This study investigated risk factors for osteonecrosis involving multiple joints (MJON) among glucocorticoid-treated patients. The best predictor of MJON was cumulative oral glucocorticoid dose. Risk of MJON was 12-fold higher in patients who had a second risk factor for osteonecrosis. Further research is needed into strategies for prevention of MJON.
Osteonecrosis (ON) is a debilitating musculoskeletal condition in which bone cell death can lead to mechanical failure. When multiple joints are affected, pain and disability are compounded. Glucocorticoid treatment is one of the most common predisposing factors for ON. This study investigated risk factors for ON involving multiple joints (MJON) among glucocorticoid-treated patients.
Fifty-five adults with glucocorticoid-induced ON were prospectively enrolled. MJON was defined as ON in ≥ three joints. Route, dose, duration, and timing of glucocorticoid treatment were assessed.

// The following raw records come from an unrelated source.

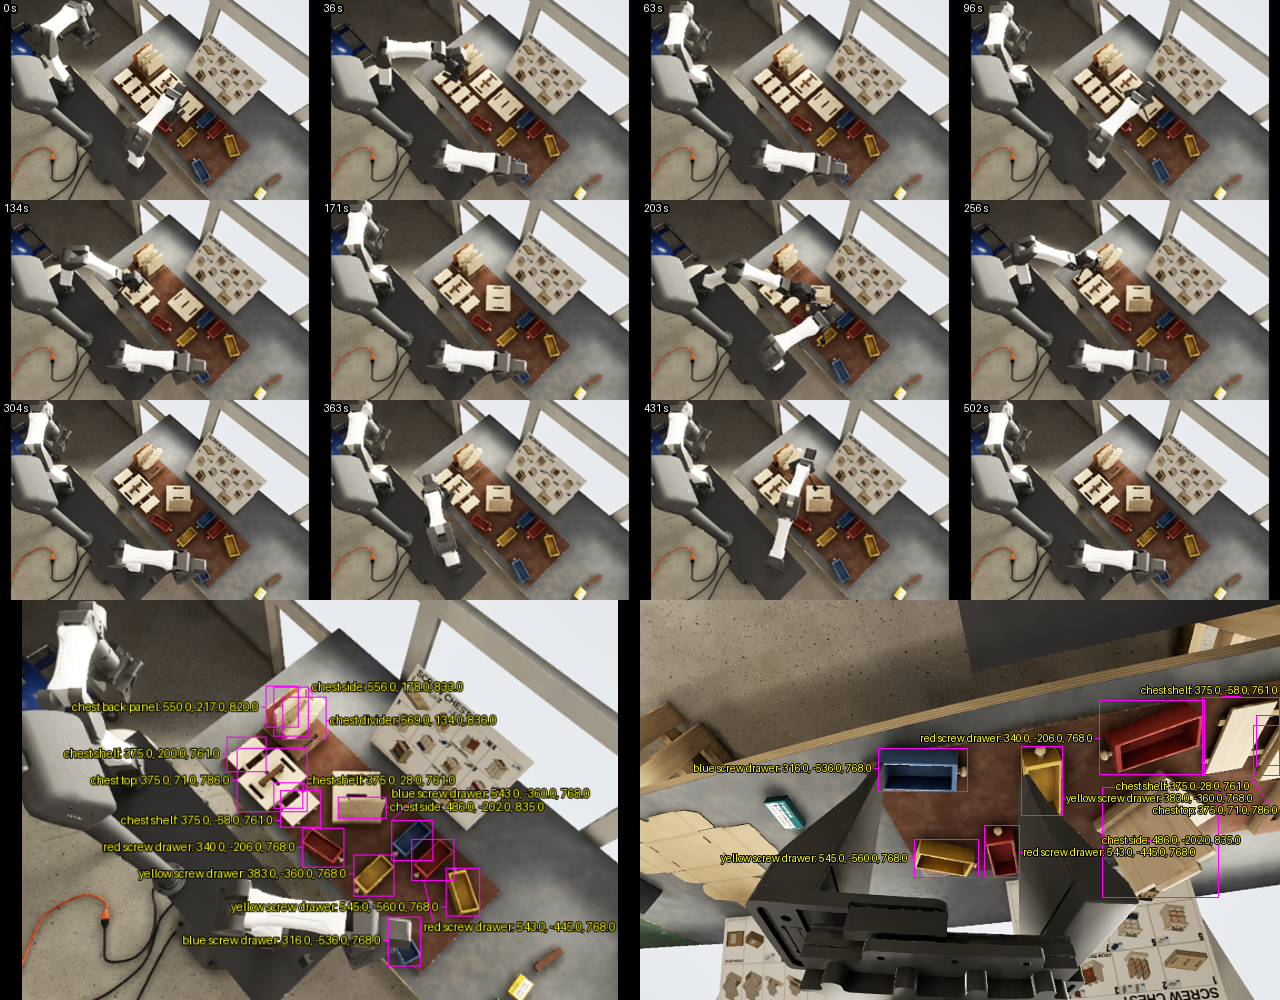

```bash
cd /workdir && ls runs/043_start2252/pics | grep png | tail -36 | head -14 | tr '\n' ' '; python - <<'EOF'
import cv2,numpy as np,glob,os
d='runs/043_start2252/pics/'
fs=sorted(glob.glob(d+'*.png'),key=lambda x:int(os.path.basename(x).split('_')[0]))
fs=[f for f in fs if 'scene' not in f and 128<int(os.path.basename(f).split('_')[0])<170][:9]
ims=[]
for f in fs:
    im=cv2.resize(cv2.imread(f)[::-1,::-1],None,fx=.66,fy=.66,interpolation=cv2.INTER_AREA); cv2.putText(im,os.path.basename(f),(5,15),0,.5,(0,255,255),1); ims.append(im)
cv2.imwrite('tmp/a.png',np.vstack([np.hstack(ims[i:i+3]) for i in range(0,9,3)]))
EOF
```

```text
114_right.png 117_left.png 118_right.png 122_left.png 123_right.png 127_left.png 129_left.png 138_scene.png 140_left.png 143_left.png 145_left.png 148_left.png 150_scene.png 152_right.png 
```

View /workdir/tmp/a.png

Mean age of enrolled subjects was 44 years, 58% were women. Half had underlying conditions associated with increased ON risk: systemic lupus erythematosus (29%), acute lymphoblastic leukemia (11%), HIV (9%), and alcohol use (4%). Mean daily oral dose of glucocorticoids was 29 mg. Average cumulative oral dose was 30 g over 5 years. The best predictor of MJON was cumulative oral glucocorticoid dose. For each increase of 1,000 mg, risk of MJON increased by 3.2% (95% CI 1.03, 1.67). Glucocorticoid exposure in the first 6 months of therapy, peak dose (oral or IV), and mean daily dose did not independently increase risk of MJON. The risk of MJON was 12-fold in patients who had a second risk factor (95% CI 3.2, 44.4).
Among patients with glucocorticoid-induced ON, cumulative oral dose was the best predictor of multi-joint disease; initial doses of IV and oral glucocorticoids did not independently increase risk. Further research is needed to better define optimal strategies for prevention and treatment of MJON.